Schon beim 6:0-Triumph im Halbfinale gegen Honduras war das Maracana fast ausverkauft, die Stimmung aufgeladen. Gegen die Deutschen wird der legendäre "Fußball-Tempel" in Rio am Samstag ganz sicher restlos gefüllt sein. Ob das für die Brasilianer ein Vor- oder Nachteil sein wird, hängt vom Spielverlauf ab.
Riesiger Druck
Schon jetzt ist der Druck auf die jungen Spieler von Trainer Rogerio Micale riesig. Wie sehr der Heimvorteil auch zum Nachteil werden kann, hat die Gruppenphase gezeigt. Mit zwei torlosen Unentschieden gegen Südafrika und Irak war Brasilien ins Turnier gestartet, die Zuschauer hatten teilweise gepfiffen und ihr Team, das bei Olympia mit drei Ausnahmen aus U23-Spielern bestehen muss, gnadenlos ausgebuht.
Angelastet wurde dieser Stotterstart hauptsächlich Neymar. Der Kapitän redet seither nicht mehr öffentlich, dafür ist er auf dem Platz seit der K.o.-Phase immer stärker geworden. Für ihn ist die Revanche gegen Deutschland aus einem weiteren Grund besonders. Der Angreifer des FC Barcelona hatte das WM-Halbfinale 2014 wegen einer Verletzung verpasst. Im Endspiel am Sonntag will er deshalb beweisen, wie wertvoll er für die "Selecao" ist.
Monster Neymar
"Er ist ein Monster", sagt Micale über seinen wichtigsten Spieler. Umso beeindruckender ist aber die Ausgewogenheit der brasilianischen Offensive. Neymar, Gabriel Jesus und Luan haben alle bereits drei Treffer erzielt. "Wir spielen gemeinsam, als Gruppe. Das ist der Grund, warum wir darauf hoffen können, uns diesen großen Traum zu erfüllen", erklärte Micale.
Ein anderer Grund ist die erstaunlich solide Defensive, die während des Turniers noch kein einziges Gegentor kassiert hat. Vielleicht könnte das der Schlüssel zum ersten großen Titel seit 2007 sein. Damals hatte Brasilien die Copa America gewonnen. Heuer schied Brasilien bei der Copa in den USA bereits in der Gruppenphase aus. Brasilianische Medien schrieben danach von einer zweiten Schande.
Selke: "Spiel unseres Lebens"
Eine Finalniederlage am Samstag käme einer dritten gleich, das wissen auch die Deutschen. "Klar, die haben Druck.
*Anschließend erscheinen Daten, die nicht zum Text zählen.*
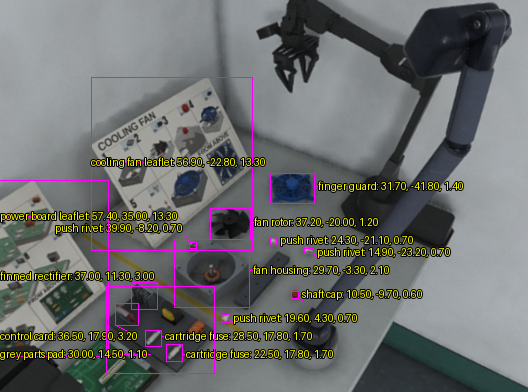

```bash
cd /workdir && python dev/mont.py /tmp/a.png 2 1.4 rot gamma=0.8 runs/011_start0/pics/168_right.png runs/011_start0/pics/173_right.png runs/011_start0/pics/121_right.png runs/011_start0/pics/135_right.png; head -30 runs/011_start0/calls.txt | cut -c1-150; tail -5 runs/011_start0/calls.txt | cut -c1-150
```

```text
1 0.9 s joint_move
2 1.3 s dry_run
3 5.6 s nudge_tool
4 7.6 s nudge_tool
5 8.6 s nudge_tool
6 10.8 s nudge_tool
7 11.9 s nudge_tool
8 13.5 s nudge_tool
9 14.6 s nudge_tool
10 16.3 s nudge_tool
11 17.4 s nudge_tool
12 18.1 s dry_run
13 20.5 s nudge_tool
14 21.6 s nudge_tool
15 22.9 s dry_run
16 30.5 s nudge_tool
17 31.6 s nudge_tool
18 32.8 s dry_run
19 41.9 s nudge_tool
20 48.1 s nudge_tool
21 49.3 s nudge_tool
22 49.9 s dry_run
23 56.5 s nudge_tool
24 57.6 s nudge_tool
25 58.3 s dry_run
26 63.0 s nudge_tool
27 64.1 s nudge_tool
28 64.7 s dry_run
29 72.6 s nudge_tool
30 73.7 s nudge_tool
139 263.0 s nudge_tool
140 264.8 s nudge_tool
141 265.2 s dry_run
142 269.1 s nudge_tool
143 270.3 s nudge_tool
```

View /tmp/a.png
Ich glaube, dass das Land eine kleine Revanche für das 1:7 erwartet", sagte etwa Leipzig-Stürmer Davie Selke, der mit seinen Teamkollegen den ersten Olympiasieg für den Deutschen Fußball-Bund (DFB) überhaupt holen will. 1976 in Montreal hatte die Auswahl der DDR Gold erobert. "Das wird das Spiel unseres Lebens", bemerkte Selke.
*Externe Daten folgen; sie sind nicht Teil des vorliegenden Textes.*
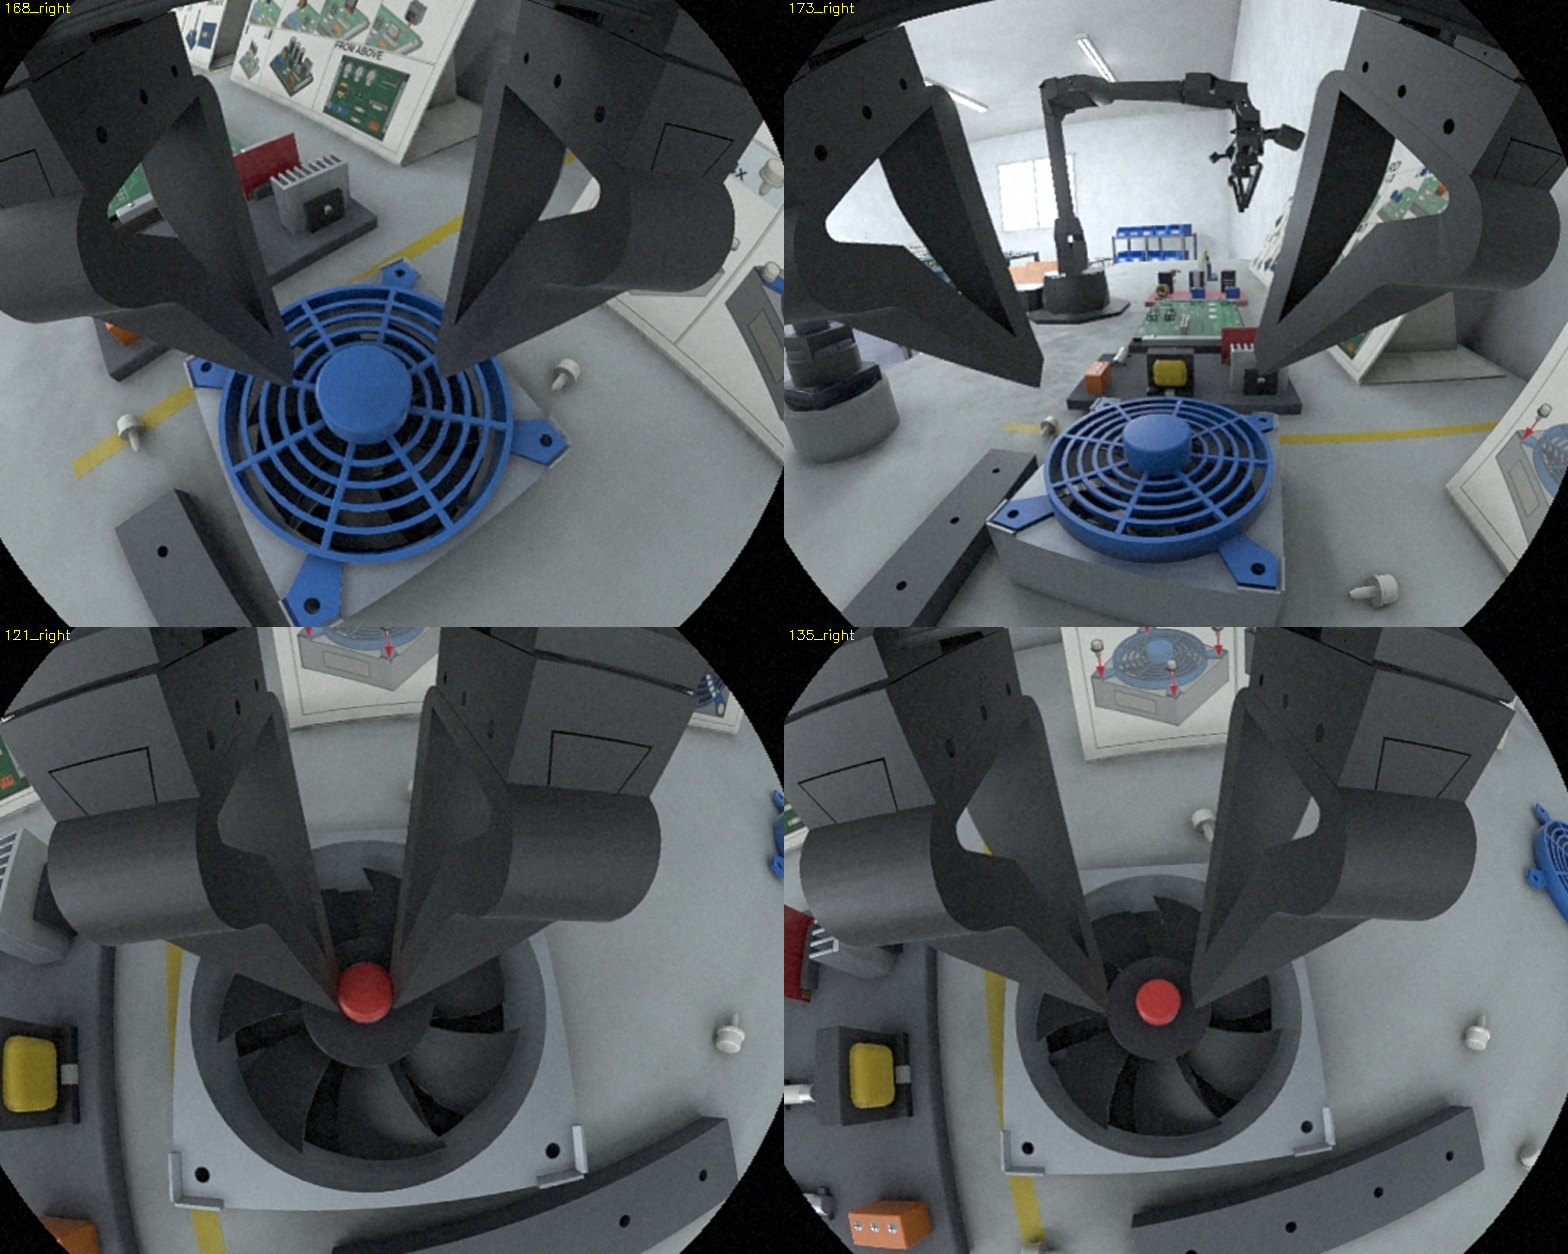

Sein Trainer Horst Hrubesch will auch gegen die Gastgeber an der taktischen Ausrichtung seines Teams nichts ändern. "Wir werden offensiv spielen. Wir werden das spielen, was wir im Turnier gezeigt haben. Wir können uns nicht hinten rein stellen", kündigte der 65-Jährige vor seinem letzten Spiel als Auswahltrainer an. Gleichzeitig verwies er auf die Qualitäten seines Angriffs: "Die haben 21 Tore geschossen, da sollte man auch mal drüber nachdenken."
Genießen
Und seine Spieler sollen die Partie einfach genießen, da sie mit dem Finaleinzug die Erwartungen bereits erfüllt haben. "Wir können nur noch etwas gewinnen. Wir haben jetzt schon alles gewonnen. Es muss einfach Spaß machen, aus dem Auswärtsspiel ein Heimspiel zu machen", meinte Hrubesch.
"Gegen Brasilien im Maracana zu spielen, diese Möglichkeit bietet sich jedem Fußballer nur einmal in der Karriere. Dann muss man es annehmen", unterstrich Kölns Tormann Timo Horn. Oder wie es Hrubesch ausdrückte: "In 40 Jahren erzählst du es deinen Enkelkindern."